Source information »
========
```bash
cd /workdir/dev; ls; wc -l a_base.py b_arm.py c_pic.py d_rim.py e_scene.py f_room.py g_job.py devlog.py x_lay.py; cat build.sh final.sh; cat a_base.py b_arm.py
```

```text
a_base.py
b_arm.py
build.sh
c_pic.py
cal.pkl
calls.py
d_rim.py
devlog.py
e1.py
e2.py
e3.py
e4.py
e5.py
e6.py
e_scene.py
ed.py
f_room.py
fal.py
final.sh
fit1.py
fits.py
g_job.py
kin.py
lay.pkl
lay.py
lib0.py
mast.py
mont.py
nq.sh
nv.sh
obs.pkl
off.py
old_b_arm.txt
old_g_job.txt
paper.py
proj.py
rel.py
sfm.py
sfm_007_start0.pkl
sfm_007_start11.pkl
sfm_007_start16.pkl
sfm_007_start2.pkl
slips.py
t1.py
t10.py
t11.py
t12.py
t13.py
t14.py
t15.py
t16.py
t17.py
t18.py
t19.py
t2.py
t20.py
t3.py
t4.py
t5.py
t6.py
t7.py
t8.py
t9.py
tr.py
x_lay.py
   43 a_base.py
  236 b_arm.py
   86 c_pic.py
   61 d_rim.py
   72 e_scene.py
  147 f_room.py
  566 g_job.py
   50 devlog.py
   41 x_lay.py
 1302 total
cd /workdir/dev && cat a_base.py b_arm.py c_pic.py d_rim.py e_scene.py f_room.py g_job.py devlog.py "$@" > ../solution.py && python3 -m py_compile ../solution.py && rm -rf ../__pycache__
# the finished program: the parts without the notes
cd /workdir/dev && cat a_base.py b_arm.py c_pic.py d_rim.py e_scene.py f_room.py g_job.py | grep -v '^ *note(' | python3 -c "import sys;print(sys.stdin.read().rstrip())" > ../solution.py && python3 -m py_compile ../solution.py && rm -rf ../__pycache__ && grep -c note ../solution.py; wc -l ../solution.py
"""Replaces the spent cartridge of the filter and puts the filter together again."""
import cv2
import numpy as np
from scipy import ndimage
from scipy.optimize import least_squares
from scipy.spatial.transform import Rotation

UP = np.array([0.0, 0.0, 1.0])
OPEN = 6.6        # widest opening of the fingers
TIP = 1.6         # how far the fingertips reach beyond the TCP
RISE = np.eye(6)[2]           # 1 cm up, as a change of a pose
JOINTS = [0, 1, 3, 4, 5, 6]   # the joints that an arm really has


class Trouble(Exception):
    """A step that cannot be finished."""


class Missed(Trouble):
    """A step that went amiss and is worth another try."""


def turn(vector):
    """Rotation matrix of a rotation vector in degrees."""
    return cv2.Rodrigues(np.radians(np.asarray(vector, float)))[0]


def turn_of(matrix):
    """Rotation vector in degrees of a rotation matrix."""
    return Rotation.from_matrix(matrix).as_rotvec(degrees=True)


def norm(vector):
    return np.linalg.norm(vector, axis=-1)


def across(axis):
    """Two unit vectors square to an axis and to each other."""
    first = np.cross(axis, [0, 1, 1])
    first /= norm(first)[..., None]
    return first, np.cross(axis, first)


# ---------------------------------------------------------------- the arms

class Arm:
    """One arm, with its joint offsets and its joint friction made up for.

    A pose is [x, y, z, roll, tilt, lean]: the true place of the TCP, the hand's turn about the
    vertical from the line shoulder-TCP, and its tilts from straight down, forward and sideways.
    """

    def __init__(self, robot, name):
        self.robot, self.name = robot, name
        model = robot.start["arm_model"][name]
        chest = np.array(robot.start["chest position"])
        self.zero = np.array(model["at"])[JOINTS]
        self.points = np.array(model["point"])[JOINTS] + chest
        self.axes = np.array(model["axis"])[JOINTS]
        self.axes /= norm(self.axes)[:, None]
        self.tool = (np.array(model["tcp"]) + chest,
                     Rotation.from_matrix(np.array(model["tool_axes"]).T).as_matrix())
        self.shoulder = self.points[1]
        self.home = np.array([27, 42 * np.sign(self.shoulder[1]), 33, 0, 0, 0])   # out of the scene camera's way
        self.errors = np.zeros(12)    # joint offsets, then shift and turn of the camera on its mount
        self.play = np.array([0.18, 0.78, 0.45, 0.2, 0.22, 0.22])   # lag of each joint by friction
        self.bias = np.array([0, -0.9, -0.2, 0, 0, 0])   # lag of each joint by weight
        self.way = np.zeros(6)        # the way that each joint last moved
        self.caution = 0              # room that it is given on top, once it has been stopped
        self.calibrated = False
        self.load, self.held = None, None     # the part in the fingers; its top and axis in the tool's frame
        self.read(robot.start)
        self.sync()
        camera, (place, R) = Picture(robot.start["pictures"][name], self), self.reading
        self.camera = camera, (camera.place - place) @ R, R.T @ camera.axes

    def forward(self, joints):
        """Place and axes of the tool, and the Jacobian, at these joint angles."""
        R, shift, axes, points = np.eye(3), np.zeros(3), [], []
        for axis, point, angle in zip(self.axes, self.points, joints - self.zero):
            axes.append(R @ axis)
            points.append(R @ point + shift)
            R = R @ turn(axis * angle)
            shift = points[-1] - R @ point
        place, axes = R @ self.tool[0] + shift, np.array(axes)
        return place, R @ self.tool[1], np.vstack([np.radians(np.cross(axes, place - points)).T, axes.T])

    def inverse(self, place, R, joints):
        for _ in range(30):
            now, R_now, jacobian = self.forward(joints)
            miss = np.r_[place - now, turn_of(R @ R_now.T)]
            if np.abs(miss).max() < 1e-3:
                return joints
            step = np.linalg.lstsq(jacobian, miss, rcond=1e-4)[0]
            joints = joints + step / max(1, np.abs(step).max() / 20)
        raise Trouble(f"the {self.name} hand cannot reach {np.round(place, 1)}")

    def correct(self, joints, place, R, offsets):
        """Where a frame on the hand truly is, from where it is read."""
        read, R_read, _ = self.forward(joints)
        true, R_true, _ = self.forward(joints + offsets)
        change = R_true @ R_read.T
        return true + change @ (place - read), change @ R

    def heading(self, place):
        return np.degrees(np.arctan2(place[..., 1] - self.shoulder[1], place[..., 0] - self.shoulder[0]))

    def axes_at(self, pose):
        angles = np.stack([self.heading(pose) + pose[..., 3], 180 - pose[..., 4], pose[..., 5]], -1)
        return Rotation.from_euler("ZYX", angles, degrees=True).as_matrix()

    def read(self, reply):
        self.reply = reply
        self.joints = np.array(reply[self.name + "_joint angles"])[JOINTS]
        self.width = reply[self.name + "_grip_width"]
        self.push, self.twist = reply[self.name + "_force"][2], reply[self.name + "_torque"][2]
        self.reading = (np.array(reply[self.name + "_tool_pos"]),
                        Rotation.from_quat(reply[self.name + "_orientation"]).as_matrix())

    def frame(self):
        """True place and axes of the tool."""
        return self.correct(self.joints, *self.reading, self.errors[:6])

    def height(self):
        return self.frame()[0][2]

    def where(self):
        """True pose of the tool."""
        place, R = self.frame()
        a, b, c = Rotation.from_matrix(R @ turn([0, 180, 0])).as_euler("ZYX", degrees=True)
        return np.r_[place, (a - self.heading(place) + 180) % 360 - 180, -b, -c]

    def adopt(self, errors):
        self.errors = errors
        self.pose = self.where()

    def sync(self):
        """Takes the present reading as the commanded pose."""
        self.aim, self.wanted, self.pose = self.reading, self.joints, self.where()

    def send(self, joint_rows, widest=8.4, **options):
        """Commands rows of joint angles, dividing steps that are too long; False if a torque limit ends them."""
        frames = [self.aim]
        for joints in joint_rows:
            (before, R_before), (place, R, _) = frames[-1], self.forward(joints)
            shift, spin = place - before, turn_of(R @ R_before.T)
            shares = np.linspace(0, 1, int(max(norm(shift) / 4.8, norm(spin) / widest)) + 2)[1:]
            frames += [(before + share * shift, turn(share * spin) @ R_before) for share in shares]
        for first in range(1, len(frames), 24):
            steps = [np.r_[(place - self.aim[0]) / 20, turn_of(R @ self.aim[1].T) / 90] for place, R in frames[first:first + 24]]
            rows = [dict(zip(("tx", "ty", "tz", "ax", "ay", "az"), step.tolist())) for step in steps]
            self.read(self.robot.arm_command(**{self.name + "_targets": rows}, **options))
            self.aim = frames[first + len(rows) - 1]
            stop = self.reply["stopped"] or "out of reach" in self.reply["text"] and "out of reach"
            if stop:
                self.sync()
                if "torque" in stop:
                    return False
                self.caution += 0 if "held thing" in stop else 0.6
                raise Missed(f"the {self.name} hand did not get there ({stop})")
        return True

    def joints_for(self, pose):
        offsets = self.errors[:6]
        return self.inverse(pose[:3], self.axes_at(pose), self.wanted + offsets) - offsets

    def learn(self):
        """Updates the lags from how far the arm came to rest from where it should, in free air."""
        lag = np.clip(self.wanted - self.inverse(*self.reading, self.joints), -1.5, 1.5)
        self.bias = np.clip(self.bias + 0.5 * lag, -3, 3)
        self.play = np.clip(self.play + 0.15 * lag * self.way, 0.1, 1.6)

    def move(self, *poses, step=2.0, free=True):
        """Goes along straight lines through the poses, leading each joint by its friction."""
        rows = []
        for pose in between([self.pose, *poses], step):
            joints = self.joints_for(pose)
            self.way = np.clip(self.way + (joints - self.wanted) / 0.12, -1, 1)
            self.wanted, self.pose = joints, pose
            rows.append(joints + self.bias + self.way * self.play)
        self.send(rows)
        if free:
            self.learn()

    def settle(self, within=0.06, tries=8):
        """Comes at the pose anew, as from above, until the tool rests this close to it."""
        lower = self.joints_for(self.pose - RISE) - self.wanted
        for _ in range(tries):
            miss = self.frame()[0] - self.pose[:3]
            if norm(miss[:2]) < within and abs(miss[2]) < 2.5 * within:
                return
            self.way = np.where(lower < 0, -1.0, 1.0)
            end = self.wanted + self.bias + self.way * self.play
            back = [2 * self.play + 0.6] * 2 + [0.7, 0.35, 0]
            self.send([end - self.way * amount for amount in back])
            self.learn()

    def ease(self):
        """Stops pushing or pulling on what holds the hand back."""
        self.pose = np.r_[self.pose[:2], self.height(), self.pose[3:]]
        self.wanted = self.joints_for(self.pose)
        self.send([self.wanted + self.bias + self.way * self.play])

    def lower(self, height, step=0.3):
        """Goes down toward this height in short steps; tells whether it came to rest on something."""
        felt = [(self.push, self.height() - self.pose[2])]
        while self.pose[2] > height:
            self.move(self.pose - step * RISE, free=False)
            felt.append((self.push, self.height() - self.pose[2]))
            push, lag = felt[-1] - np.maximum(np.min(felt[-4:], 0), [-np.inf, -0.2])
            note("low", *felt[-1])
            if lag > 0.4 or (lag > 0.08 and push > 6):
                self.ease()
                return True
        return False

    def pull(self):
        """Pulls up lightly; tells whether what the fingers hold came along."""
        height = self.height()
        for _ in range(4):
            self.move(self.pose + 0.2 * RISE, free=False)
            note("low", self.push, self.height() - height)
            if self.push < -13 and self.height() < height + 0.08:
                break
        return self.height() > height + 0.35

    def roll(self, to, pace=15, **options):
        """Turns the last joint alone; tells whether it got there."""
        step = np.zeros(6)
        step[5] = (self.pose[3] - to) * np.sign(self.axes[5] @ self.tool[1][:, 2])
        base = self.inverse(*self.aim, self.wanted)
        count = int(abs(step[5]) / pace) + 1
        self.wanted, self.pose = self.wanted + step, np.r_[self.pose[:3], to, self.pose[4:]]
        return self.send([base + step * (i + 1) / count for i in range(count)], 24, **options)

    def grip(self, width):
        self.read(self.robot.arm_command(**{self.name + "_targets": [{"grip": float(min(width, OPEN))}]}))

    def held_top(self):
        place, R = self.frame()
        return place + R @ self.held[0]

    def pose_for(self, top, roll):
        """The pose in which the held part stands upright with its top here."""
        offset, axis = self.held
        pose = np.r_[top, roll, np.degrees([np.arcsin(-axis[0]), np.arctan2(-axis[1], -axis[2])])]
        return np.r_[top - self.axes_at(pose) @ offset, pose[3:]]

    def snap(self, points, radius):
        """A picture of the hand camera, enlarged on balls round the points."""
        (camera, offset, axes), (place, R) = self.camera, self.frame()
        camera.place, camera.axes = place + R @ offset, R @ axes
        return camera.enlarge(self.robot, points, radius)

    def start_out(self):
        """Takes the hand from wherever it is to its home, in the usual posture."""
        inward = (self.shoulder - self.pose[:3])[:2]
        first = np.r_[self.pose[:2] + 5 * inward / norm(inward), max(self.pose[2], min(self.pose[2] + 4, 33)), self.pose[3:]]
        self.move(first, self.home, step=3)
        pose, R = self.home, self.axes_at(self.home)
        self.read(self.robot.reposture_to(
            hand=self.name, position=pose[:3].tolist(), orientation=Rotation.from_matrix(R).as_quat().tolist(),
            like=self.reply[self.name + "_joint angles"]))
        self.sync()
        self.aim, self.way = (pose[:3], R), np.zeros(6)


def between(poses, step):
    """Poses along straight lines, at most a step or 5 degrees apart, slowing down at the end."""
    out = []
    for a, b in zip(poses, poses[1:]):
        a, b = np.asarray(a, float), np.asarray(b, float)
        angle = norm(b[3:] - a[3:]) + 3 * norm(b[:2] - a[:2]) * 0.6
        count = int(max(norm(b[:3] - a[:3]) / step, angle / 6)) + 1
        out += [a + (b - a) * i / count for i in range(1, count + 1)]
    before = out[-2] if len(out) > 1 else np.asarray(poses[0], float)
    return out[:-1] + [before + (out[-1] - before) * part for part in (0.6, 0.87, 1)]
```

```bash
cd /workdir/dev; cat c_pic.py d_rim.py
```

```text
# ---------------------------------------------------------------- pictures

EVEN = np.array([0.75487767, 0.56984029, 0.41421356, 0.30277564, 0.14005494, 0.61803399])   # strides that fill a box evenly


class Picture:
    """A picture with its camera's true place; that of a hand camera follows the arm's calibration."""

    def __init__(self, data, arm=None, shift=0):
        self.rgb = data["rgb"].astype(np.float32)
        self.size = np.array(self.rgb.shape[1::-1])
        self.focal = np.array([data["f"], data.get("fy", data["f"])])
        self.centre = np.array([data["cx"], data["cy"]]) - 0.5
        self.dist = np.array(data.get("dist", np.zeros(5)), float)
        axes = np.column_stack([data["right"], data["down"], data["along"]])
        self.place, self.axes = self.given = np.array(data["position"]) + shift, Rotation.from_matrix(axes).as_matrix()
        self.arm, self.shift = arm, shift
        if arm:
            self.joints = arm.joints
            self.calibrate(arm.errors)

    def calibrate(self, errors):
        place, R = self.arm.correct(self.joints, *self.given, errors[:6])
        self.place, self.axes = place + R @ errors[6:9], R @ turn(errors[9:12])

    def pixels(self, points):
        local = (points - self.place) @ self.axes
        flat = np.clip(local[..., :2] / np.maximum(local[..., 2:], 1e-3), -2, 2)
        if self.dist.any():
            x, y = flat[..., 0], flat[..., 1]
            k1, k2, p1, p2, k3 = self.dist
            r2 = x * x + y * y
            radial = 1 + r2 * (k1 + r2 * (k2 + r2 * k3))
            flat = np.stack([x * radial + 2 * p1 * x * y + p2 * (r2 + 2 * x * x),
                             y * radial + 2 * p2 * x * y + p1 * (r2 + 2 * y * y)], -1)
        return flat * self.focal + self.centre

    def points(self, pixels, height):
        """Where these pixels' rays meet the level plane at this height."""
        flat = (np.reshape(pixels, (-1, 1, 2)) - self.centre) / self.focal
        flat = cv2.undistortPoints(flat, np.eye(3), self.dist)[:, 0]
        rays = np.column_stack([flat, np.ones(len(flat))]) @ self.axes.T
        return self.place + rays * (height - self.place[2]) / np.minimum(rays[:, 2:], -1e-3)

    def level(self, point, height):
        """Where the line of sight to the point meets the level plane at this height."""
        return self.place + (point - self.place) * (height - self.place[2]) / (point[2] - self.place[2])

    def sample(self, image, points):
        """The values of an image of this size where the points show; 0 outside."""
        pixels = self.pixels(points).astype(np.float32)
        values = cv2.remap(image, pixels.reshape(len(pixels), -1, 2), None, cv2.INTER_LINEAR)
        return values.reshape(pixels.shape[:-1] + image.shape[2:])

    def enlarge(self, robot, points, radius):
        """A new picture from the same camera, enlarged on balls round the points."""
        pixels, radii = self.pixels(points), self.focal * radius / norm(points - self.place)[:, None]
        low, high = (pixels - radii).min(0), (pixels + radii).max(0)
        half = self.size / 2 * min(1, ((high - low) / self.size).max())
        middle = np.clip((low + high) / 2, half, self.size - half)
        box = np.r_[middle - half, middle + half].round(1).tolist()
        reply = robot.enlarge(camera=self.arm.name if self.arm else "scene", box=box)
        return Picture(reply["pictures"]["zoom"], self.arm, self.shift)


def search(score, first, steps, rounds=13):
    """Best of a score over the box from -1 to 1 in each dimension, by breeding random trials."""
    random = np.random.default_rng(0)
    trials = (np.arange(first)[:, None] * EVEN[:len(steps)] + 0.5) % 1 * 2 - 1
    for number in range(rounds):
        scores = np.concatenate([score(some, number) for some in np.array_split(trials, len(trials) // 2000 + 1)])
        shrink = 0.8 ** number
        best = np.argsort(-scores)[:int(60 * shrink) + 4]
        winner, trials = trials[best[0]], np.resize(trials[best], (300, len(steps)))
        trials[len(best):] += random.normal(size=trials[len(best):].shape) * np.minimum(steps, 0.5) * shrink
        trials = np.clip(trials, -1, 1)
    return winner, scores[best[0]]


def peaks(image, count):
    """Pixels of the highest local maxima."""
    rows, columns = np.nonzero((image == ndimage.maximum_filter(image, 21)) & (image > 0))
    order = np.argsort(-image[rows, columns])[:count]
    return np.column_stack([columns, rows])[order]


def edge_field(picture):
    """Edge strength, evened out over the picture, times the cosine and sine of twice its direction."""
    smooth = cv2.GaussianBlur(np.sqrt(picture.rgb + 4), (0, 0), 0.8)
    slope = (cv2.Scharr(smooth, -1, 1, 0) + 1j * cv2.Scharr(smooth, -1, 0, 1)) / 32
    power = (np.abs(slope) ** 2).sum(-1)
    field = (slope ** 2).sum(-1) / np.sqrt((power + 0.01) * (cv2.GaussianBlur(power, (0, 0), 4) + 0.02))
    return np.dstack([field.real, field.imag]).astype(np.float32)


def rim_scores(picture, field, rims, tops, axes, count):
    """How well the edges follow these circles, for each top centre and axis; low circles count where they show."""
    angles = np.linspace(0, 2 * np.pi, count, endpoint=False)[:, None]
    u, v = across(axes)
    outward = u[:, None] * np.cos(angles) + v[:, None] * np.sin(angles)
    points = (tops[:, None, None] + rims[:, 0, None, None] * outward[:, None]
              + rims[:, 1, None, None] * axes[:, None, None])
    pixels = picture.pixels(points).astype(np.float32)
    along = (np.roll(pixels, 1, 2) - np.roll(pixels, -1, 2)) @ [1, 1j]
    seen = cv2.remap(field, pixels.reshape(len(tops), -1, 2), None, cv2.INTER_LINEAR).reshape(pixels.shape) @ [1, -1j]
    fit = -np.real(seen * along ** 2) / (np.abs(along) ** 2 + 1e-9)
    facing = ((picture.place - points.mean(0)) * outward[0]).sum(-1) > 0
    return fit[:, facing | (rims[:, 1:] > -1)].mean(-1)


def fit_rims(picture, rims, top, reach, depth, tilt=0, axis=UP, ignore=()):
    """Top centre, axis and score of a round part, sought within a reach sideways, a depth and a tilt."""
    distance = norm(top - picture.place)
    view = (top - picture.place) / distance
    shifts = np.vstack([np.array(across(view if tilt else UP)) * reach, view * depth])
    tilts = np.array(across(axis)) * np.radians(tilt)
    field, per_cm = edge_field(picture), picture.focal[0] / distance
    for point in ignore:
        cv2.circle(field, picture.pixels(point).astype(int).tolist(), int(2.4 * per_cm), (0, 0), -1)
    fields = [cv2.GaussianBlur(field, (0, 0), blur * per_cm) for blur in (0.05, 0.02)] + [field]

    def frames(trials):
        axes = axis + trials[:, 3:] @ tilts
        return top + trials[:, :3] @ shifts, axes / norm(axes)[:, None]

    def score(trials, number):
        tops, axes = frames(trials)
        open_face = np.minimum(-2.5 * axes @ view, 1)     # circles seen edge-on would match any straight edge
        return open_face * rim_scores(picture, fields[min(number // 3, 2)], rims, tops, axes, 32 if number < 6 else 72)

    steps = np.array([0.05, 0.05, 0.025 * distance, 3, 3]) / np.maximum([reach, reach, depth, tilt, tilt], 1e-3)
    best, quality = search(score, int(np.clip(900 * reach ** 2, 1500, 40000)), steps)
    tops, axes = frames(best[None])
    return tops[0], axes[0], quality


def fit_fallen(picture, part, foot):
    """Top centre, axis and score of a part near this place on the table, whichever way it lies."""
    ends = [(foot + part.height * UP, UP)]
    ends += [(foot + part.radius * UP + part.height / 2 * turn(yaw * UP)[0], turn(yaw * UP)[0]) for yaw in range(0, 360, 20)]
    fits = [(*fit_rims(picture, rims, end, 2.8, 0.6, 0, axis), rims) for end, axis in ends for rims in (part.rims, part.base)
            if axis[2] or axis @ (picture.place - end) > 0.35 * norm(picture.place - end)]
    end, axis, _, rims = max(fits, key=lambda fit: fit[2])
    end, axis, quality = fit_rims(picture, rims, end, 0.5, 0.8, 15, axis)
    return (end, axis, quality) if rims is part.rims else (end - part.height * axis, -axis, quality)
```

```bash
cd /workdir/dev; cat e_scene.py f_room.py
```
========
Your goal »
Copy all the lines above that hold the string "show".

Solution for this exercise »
        """The values of an image of this size where the points show; 0 outside."""
    """How well the edges follow these circles, for each top centre and axis; low circles count where they show."""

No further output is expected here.